Esther Esteban

Madrid, el tráfico, la boina o la vida

Madrid, el tráfico, la boina o la vida
Esther Esteban. PD

Los agentes del Servicio de Estacionamiento Regulado (SER) de Madrid emitieron el pasado 13 de noviembre un total de 2.517 multas mientras estuvo activa la prohibición de aparcar en el centro de Madrid por la alta contaminación. El asunto creó tanta polémica que al final se optó por no enviar las multas a los afectados dada la improvisación de la medida y la falta de información de la misma por la que a la alcaldesa le cayó la del pulpo.

Pero la contaminación sigue y esta misma semana se ha tenido que activar de nuevo uno de los protocolos para cuando «la boina gris» sobre el techo de Madrid registra índices preocupantes, reduciéndose la velocidad máxima a la que se puede circular por la M-30 de 90 a 70 km/h, y si la cosa va a peores, prohibiendo el aparcamiento en los siete distritos centrales de la ciudad.

Este asunto ha coincidido en el tiempo con la Cumbre sobre el cambio climático celebrada en París donde el presidente Obama, ante los 140 mandatarios reunidos en la capital francesa, apostó por alcanzar un acuerdo para hacer frente a los desastres del cambio climático.

«Podemos cambiar el futuro aquí y ahora» dijo Obama. El objetivo común sería evitar un calentamiento por encima del punto crítico de los 2°C y como advirtió el príncipe Carlos, invitado especial a la cumbre, «dañando el clima nos hemos convertido en arquitectos de nuestra destrucción».

Todo eso es cierto pero también lo es que da la sensación que este tipo de cumbres sólo sirven para lavar la cara, momentáneamente, a un problema en el que todos deberíamos implicarnos más. Está claro que el cambio climático es el mayor reto medioambiental al que se van enfrentar las próximas generaciones y sabemos las soluciones para evitar el calentamiento global, aunque parece que nos empeñamos en dejar a nuestros hijos un planeta inviable.

«Para evitar una catástrofe las temperaturas no deben subir más de dos grados, lo que va a requerir una drástica reducción de las emisiones de CO2. Se puede hacer. Tenemos el conocimiento, las herramientas y el dinero: tan sólo el 1,7% del consumo global bastaría para ponerlas en el camino de una colonia baja en carbono en el 2030. Sólo nos falta la voluntad» dijo el príncipe Carlos y tiene razón. El tema es que cuando se apaguen los ecos de la conferencia y deje de ser noticia en los periódicos, nuevamente nos olvidaremos del asunto hasta la próxima y se dejará a los países más vulnerables a la deriva, en un ejercicio de cinismo sin parangón.

En España, el presidente del gobierno aprovechando su paso por la cumbre ha anunciado una ley de cambio climático para la próxima legislatura, si gana las elecciones, que servirá para racionalizar ordenar y armonizar todas las decisiones relacionadas con el clima, y no descartó la posibilidad de imponer nuevos impuestos ambientales.

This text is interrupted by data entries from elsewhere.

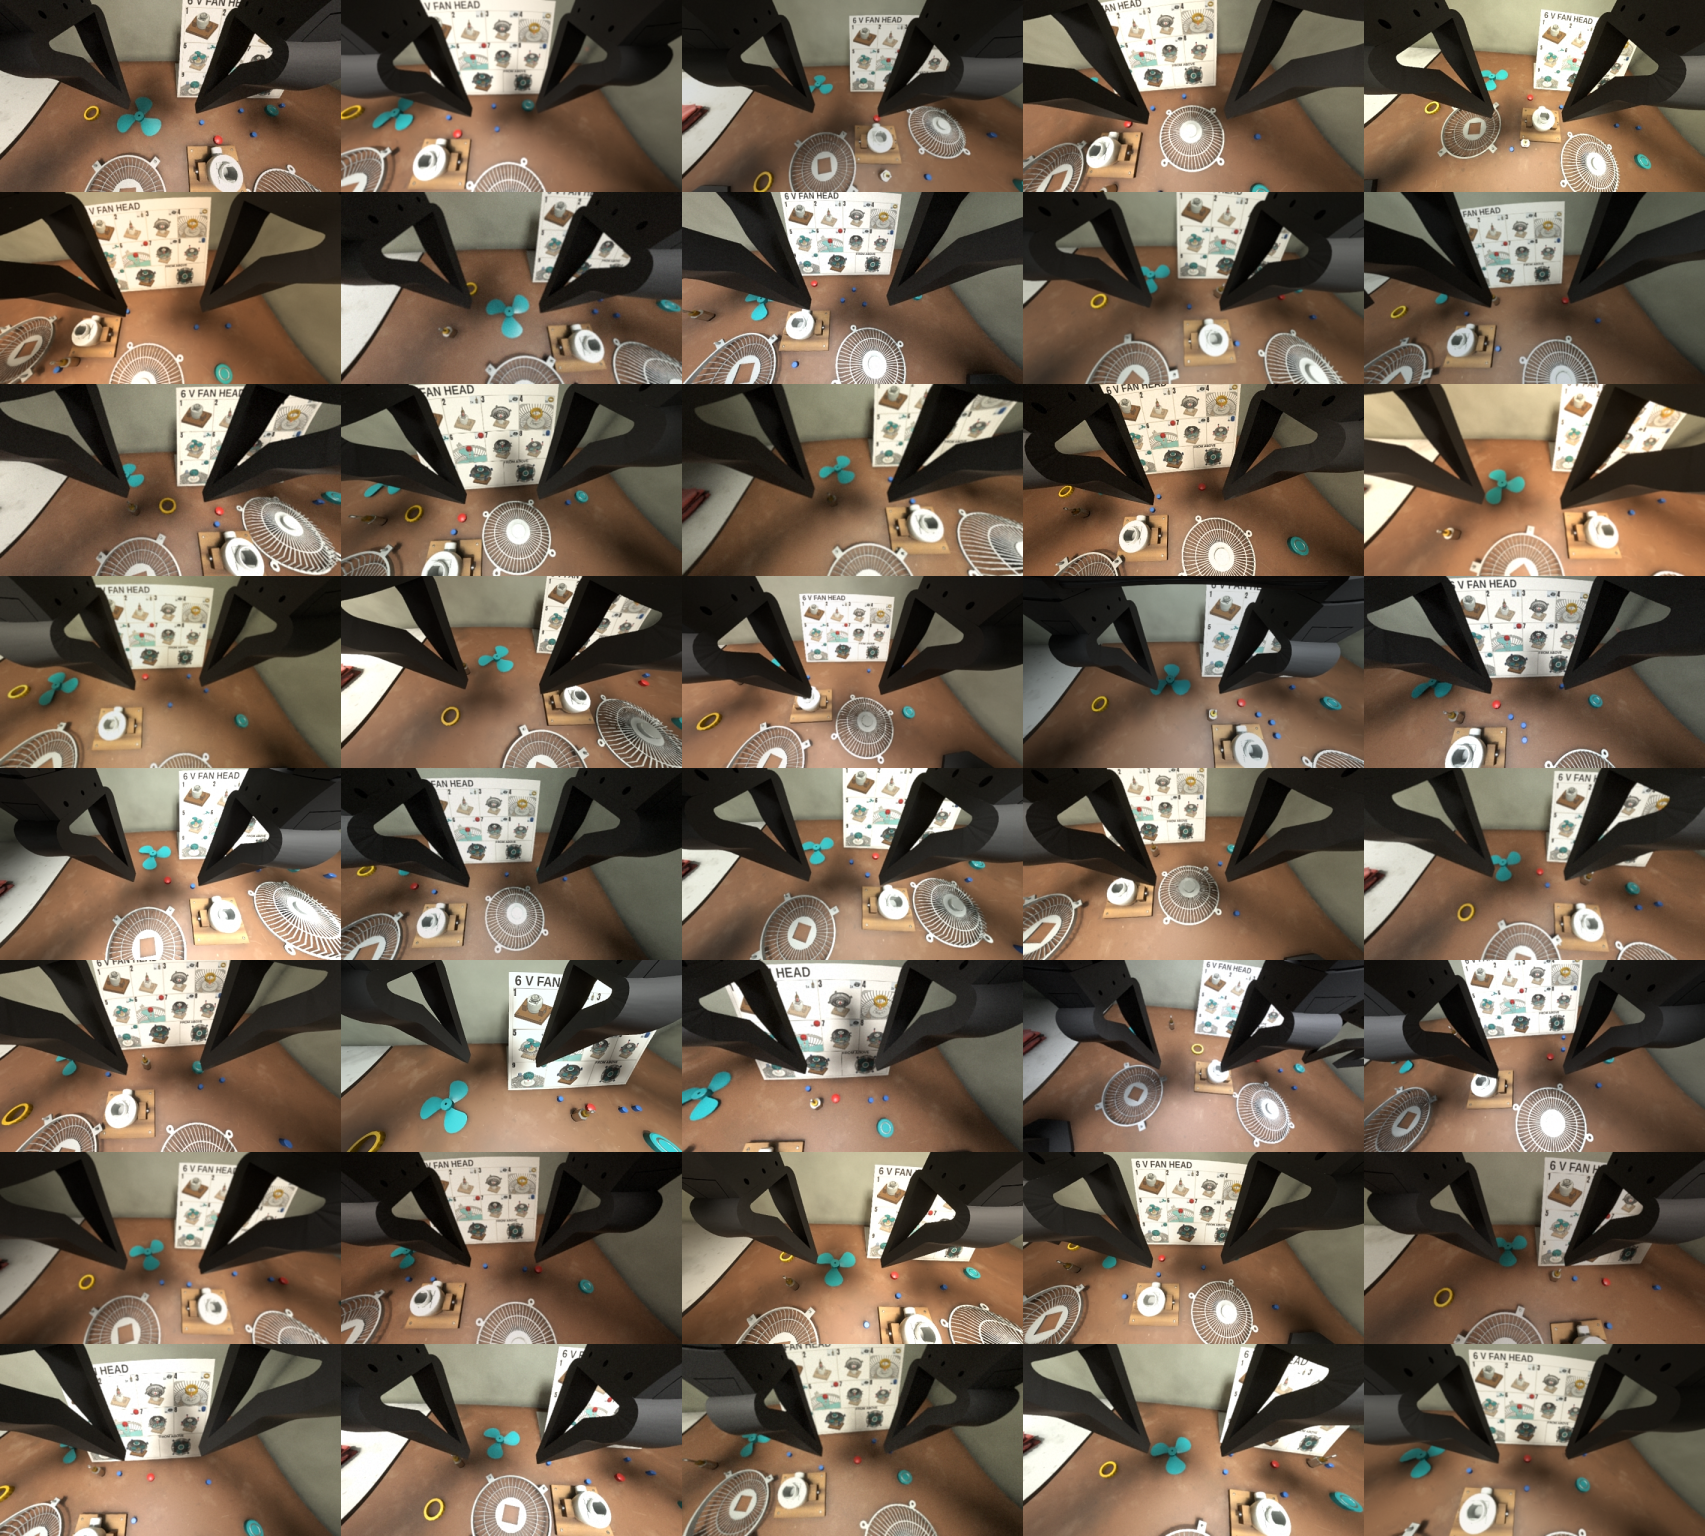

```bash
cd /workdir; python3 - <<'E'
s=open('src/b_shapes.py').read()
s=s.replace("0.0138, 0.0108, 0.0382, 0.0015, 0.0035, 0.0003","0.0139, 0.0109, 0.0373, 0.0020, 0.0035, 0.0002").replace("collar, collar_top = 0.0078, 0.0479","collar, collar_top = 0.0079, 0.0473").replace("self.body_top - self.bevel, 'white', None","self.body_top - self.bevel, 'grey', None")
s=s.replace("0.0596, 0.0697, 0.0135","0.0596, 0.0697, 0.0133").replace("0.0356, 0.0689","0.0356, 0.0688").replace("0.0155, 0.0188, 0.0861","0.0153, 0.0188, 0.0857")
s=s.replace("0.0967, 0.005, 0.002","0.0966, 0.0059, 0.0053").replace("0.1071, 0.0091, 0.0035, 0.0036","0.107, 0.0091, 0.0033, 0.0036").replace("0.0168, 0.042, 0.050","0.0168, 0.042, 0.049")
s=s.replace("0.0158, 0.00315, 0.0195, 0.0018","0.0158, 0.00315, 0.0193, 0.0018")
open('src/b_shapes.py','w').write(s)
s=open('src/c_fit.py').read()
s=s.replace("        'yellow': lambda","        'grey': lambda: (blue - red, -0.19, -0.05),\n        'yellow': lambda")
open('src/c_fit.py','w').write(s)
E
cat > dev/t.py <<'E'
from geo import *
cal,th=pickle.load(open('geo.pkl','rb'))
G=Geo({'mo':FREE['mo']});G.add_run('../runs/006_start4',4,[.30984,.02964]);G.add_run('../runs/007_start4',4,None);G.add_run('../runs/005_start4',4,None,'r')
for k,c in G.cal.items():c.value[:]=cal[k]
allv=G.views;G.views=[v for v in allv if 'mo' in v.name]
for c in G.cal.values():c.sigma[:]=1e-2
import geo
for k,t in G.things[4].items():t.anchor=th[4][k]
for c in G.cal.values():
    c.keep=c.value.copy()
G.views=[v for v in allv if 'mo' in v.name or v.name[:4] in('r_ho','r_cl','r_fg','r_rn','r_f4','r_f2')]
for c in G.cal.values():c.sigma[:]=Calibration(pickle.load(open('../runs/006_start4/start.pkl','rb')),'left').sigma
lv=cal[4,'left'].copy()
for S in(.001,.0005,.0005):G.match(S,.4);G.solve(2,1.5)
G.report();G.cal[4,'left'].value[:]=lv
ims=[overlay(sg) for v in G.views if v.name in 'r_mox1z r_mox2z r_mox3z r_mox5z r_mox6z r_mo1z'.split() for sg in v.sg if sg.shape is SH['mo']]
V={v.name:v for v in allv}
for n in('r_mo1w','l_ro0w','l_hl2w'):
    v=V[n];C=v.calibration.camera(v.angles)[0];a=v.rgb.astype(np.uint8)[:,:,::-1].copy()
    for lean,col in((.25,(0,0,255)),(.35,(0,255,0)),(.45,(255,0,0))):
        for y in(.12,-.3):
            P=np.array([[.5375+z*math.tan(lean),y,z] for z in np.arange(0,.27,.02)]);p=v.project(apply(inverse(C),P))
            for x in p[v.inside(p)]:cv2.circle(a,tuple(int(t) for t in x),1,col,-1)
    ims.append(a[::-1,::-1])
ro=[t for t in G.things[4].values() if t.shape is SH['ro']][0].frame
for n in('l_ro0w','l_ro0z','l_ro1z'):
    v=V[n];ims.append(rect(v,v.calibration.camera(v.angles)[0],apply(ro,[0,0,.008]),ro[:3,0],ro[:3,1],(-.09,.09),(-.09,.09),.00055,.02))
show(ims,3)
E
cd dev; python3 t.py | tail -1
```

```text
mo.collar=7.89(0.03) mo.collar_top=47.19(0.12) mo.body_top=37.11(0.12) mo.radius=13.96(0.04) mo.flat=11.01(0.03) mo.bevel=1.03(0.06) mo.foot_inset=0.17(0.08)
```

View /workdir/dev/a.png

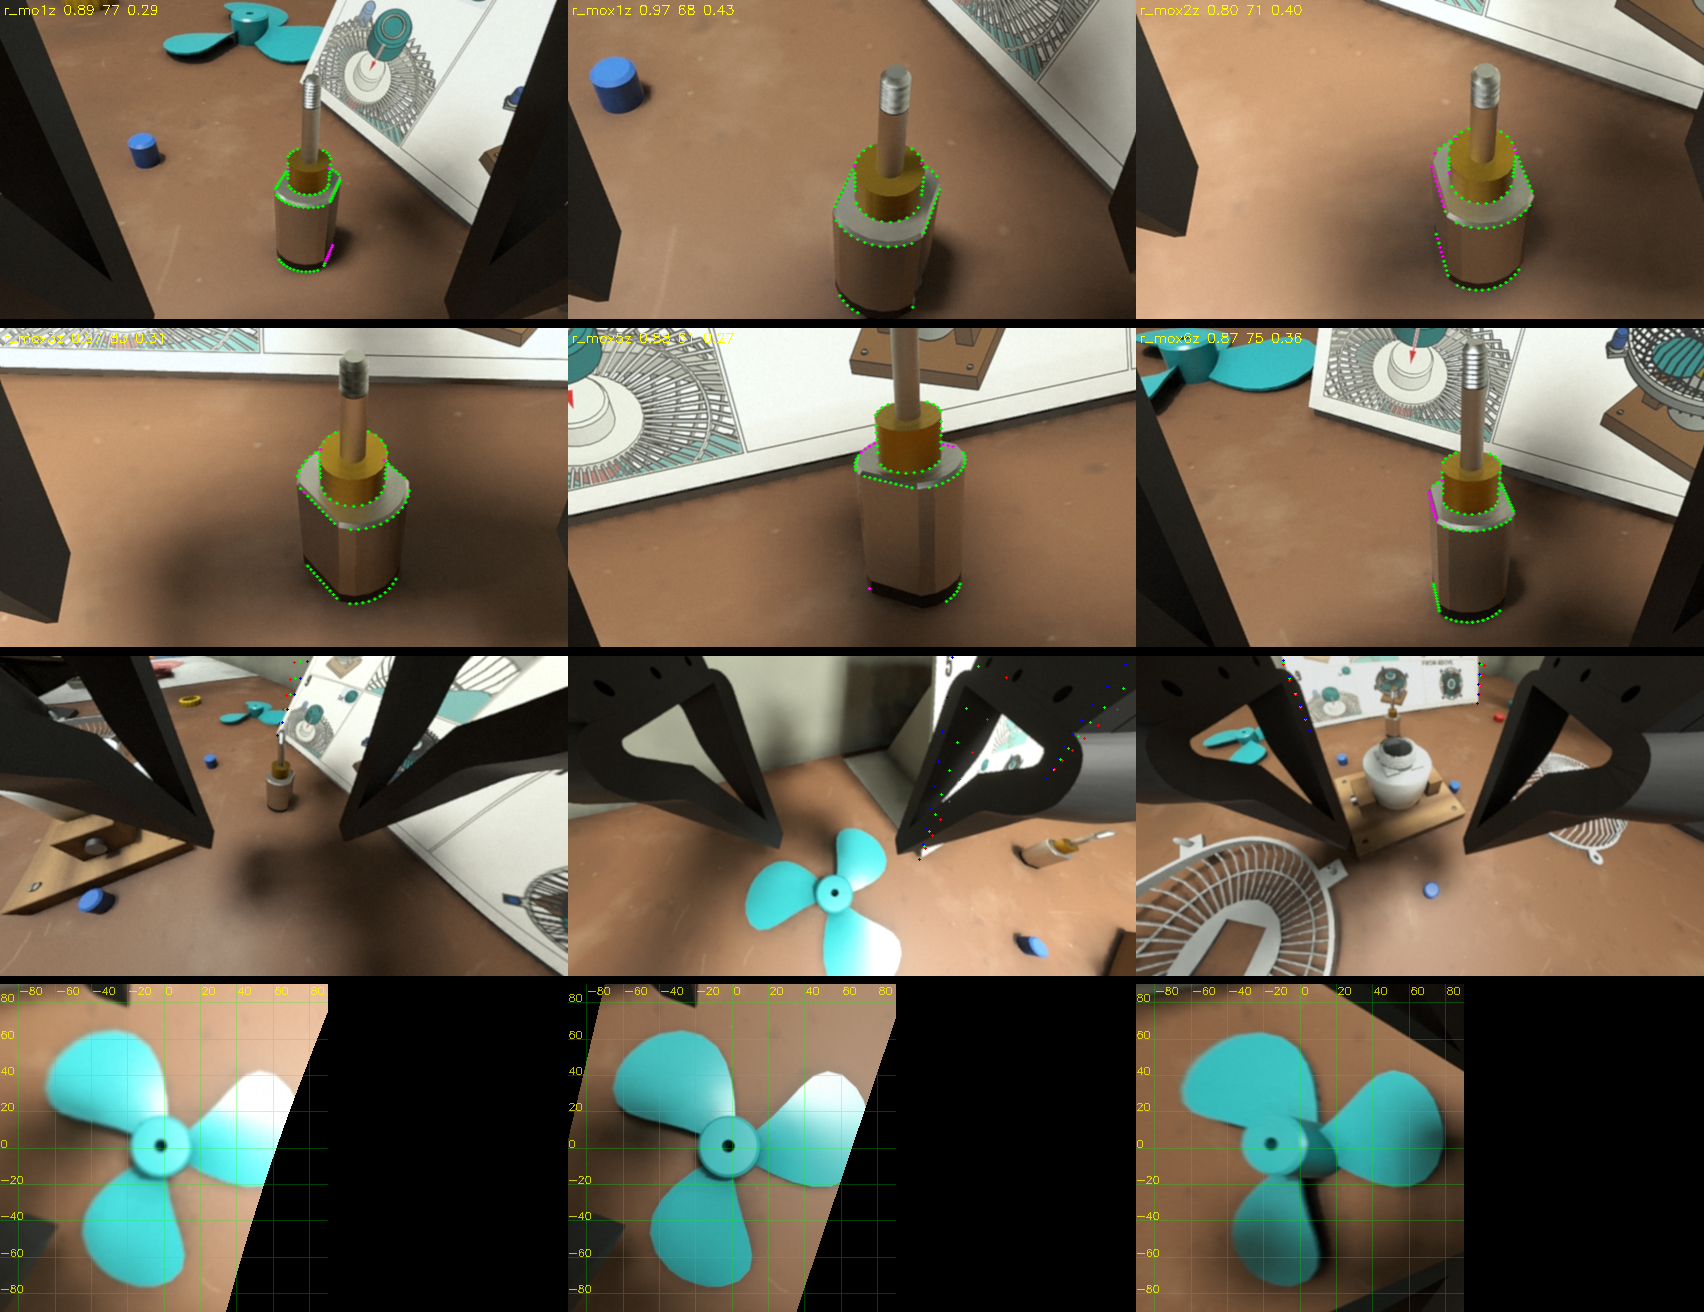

Rajoy no precisó cuál será el objetivo último de la futura ley -que llega tarde respecto a otros países-, pero sí reiteró su compromiso de una reducción del 40% de las emisiones de gases de efecto invernadero y para el año 2030. Dice el presidente que la futura ley servirá para asegurar el triple objetivo de la lucha contra el cambio climático, el crecimiento económico y la creación de empleo. Ojalá sea así, pero ¡claro¡ estamos en elecciones y ya se sabe que las promesas… se las lleva el viento. Tal vez la buena noticia es que da la sensación de que !por fin! China parece que empieza a mover ficha y eso es un motivo de esperanza. Hay que elegir «o la boina o la vida».